Oriana Fallaci is dead. She was a fearless journalist, who believed in speaking truth to power whatever the consequences. Perhaps it is more remarkable that she was killed by cancer rather than murdered for her views, for La Fallaci spoke out against Islam and its, as she saw it, invasion of the pusillanimous Europe of our post-secular, post-modern west.
She was threatened with several prosecutions for her views, but disregarded them all as readily as she did her own disease.
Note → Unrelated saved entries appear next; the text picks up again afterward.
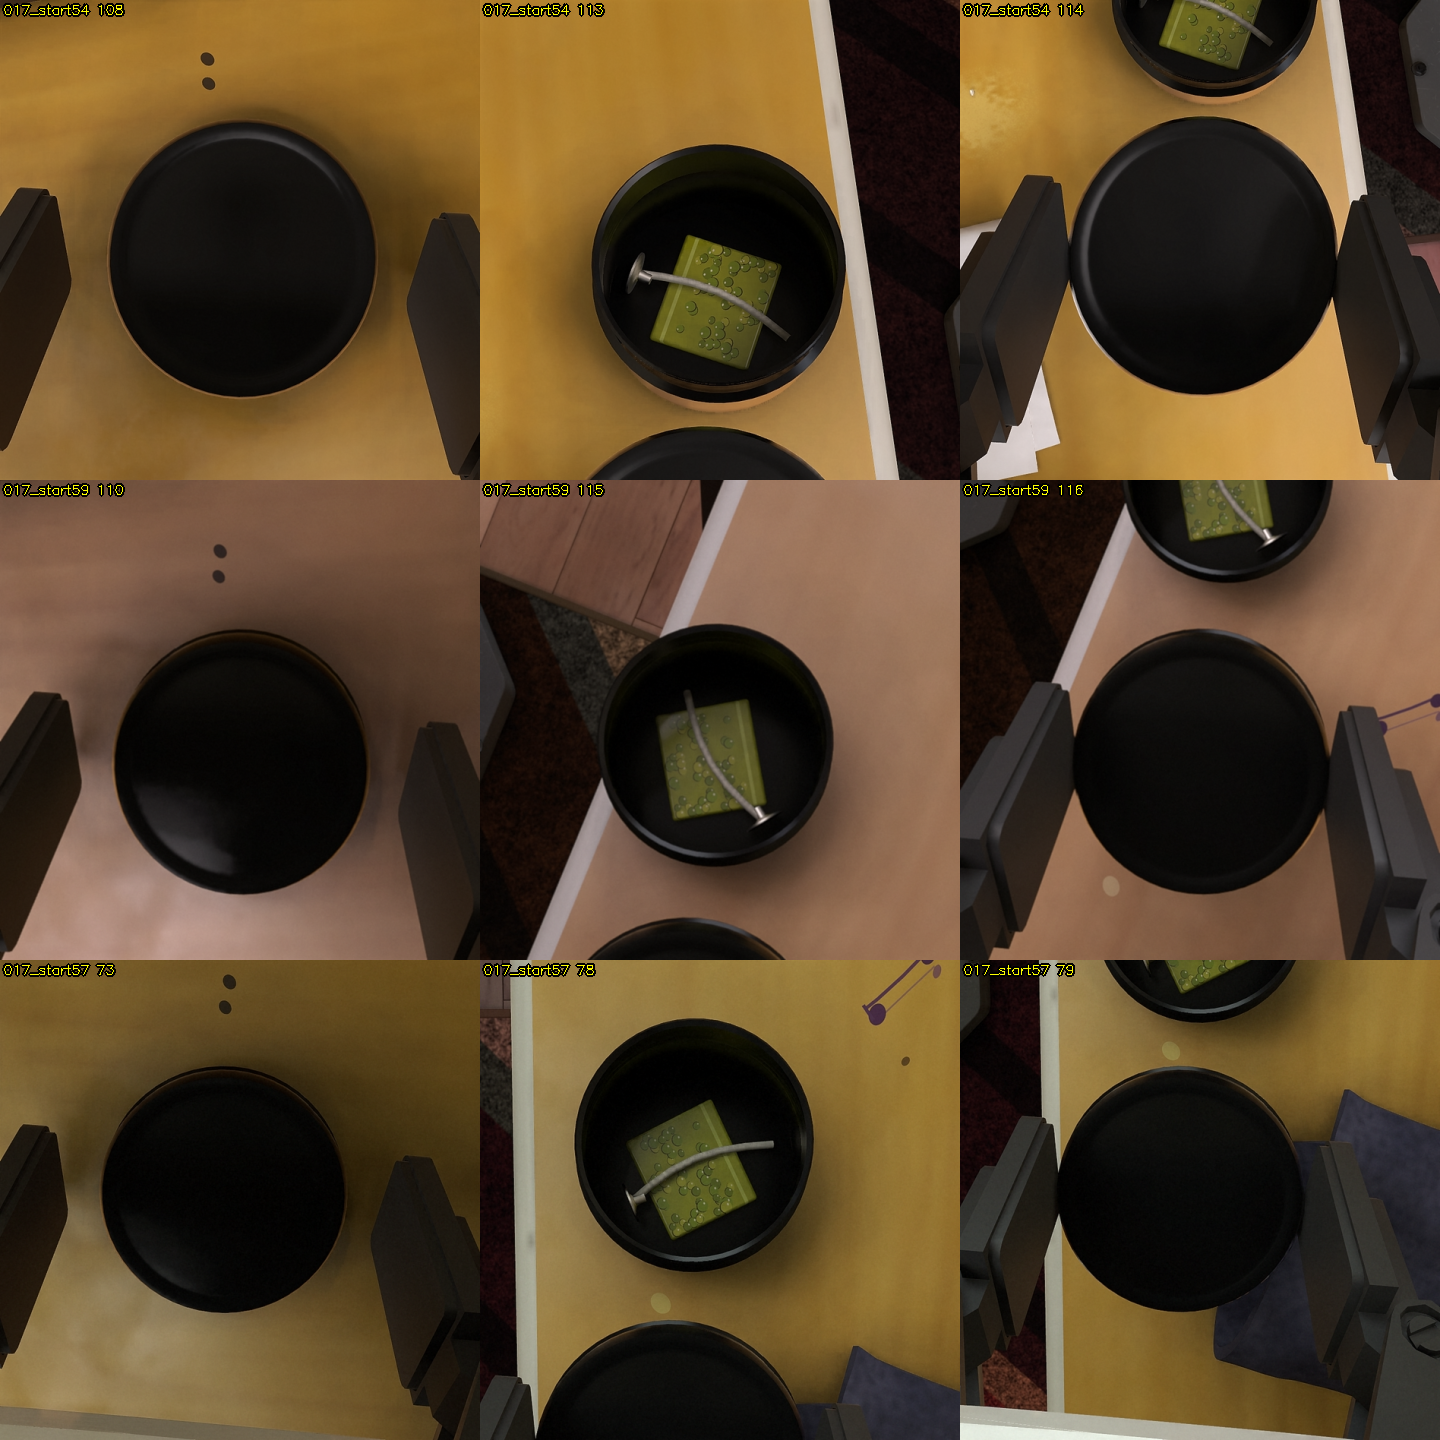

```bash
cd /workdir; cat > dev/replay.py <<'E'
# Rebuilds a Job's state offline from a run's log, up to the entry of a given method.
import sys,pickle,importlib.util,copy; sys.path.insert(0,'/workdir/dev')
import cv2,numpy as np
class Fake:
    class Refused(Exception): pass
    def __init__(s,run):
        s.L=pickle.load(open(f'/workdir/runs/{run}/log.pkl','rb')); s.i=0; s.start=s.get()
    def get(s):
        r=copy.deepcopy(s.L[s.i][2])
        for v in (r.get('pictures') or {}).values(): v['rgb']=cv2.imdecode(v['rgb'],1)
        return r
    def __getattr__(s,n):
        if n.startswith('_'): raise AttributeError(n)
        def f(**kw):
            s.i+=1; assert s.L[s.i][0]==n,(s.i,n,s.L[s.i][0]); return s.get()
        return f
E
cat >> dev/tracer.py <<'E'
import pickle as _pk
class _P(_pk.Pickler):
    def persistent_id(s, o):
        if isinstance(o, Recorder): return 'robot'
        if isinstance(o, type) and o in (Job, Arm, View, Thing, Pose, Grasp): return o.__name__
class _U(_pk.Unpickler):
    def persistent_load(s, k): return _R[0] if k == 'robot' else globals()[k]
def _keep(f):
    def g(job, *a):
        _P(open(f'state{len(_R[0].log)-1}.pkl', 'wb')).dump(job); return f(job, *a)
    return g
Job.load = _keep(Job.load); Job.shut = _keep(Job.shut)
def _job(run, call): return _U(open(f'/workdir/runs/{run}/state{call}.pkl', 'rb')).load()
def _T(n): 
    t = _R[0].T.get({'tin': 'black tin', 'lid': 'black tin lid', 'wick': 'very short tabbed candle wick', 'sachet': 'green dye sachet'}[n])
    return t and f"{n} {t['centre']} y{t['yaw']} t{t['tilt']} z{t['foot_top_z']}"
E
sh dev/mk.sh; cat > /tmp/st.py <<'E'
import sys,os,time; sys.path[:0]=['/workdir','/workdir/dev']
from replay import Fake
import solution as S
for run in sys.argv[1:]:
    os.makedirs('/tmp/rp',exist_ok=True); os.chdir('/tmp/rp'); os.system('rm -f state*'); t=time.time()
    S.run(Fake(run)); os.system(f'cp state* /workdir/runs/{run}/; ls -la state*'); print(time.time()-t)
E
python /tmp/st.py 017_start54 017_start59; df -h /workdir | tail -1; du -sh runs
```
Oriana Fallaci shows how a life ought to be lived: courageously, passionately, unafraid of death, unafraid of loneliness; standing up for the truth your reaason forces upon you. she could not see the world another way and would not shut up because others found it upsetting.
Oriana Fallaci saw herself as Cassandra: wailing into the wind; right but unheard. We will see if she was right. We are left to our fate, and no one else will speak on this in quite the manner she managed. Yet it is a tremendous irony that even as she died, Benedict XVI should be tangled up in Islam and under threat of death for his critical comments. Oriana Fallaci had a long interview with the pontiff before her death, and she had great hopes in him, although herself an atheist. Now he has confirmed for himself just how impossible a dialogue with Islam is, will he take on her mantle. He will, at least, one hopes, say a prayer for her soul. She wouldn't have thought it necessary, but would have appreciated the honour.